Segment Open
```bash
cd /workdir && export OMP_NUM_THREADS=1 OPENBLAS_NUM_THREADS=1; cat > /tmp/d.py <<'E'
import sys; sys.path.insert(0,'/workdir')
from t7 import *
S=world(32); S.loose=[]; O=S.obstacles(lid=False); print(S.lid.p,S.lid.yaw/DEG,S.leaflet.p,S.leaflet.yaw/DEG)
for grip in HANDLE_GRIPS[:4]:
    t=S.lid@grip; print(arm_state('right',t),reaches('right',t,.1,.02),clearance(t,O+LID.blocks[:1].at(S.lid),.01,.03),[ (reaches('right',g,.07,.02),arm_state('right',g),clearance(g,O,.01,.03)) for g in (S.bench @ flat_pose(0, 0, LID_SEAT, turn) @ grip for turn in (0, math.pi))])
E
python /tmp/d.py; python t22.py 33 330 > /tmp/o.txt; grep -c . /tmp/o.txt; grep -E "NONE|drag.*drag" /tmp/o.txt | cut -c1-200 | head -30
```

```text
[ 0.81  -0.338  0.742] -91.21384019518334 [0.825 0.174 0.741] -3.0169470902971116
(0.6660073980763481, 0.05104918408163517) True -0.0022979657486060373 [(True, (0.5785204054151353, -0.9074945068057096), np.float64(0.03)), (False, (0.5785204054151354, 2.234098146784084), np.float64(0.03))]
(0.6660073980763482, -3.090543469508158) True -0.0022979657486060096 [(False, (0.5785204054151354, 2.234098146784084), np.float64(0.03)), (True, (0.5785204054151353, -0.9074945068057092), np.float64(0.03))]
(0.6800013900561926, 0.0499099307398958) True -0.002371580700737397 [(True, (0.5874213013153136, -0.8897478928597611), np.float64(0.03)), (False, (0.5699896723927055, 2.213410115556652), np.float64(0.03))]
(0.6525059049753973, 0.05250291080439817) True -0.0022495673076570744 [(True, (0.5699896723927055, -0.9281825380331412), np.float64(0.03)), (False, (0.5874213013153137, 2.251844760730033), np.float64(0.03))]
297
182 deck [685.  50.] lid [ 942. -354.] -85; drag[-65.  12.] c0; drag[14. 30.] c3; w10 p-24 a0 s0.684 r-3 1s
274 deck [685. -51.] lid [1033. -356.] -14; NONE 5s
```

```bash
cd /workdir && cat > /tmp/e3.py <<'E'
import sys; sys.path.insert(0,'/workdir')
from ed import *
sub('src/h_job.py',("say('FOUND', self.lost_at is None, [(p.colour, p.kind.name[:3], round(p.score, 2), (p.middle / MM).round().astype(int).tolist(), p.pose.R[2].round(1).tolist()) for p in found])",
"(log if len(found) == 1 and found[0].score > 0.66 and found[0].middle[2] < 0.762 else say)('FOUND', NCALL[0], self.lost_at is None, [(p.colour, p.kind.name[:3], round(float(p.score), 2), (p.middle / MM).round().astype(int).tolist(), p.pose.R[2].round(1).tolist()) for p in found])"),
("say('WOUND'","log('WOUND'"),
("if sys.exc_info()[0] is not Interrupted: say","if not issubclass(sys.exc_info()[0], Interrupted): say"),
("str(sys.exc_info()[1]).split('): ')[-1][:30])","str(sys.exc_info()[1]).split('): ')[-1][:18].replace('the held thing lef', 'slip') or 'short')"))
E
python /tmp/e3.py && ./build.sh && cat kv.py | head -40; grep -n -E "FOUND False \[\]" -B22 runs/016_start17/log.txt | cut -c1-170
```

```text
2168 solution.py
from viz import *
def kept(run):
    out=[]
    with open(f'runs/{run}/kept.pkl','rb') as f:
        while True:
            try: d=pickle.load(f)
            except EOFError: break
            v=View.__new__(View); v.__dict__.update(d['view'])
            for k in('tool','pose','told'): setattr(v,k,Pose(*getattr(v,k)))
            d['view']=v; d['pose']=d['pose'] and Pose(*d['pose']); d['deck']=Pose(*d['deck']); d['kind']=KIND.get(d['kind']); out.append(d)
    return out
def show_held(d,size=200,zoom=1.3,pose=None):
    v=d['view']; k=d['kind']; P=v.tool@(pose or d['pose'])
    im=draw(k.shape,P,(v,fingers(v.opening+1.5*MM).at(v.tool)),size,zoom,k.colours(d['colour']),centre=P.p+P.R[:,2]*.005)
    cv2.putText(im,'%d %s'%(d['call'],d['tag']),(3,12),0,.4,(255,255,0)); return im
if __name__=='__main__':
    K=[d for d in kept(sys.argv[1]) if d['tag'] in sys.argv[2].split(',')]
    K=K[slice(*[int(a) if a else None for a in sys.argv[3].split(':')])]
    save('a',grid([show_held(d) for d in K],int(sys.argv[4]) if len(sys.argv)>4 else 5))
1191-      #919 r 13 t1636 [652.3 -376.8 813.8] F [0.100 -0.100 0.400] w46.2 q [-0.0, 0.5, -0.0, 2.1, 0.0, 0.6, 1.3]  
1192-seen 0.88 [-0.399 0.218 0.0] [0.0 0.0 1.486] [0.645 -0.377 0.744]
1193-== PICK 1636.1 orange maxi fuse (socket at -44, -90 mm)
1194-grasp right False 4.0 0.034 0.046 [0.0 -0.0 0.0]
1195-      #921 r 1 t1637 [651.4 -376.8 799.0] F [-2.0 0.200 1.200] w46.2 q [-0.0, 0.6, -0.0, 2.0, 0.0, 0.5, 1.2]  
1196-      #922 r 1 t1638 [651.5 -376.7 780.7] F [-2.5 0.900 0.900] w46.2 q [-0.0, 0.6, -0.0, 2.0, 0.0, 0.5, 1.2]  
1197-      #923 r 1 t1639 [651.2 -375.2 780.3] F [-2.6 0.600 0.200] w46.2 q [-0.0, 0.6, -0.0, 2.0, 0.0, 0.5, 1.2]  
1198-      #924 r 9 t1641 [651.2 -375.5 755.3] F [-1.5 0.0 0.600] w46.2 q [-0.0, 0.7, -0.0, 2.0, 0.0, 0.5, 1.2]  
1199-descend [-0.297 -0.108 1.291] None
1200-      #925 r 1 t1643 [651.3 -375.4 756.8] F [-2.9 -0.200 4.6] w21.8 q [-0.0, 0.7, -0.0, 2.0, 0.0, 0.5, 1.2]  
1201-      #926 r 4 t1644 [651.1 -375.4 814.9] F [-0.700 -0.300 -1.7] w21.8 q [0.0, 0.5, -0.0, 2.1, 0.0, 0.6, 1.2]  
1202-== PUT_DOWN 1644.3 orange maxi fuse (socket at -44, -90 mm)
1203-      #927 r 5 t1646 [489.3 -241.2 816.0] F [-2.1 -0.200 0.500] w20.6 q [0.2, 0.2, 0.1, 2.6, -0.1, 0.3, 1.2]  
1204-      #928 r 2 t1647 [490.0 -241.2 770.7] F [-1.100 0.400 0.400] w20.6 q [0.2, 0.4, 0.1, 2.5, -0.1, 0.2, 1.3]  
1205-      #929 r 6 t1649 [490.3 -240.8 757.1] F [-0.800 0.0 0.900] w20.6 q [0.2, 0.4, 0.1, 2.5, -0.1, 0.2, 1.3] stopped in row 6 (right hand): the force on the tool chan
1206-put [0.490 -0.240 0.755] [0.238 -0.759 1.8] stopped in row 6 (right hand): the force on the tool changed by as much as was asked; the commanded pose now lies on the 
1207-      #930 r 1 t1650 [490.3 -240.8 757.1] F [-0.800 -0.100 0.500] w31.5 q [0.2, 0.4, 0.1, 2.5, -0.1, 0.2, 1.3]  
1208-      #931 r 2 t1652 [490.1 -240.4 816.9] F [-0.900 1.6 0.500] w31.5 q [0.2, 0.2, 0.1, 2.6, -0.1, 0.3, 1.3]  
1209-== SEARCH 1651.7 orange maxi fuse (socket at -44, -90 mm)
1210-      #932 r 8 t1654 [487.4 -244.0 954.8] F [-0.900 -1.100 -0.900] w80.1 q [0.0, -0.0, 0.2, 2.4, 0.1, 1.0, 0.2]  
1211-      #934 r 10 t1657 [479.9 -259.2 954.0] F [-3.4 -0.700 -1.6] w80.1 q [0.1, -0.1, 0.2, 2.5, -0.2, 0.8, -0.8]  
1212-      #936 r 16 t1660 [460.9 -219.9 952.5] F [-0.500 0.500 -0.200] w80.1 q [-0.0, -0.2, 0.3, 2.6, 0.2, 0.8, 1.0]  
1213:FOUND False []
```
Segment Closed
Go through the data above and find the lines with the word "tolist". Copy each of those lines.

sub('src/h_job.py',("say('FOUND', self.lost_at is None, [(p.colour, p.kind.name[:3], round(p.score, 2), (p.middle / MM).round().astype(int).tolist(), p.pose.R[2].round(1).tolist()) for p in found])",
"(log if len(found) == 1 and found[0].score > 0.66 and found[0].middle[2] < 0.762 else say)('FOUND', NCALL[0], self.lost_at is None, [(p.colour, p.kind.name[:3], round(float(p.score), 2), (p.middle / MM).round().astype(int).tolist(), p.pose.R[2].round(1).tolist()) for p in found])"),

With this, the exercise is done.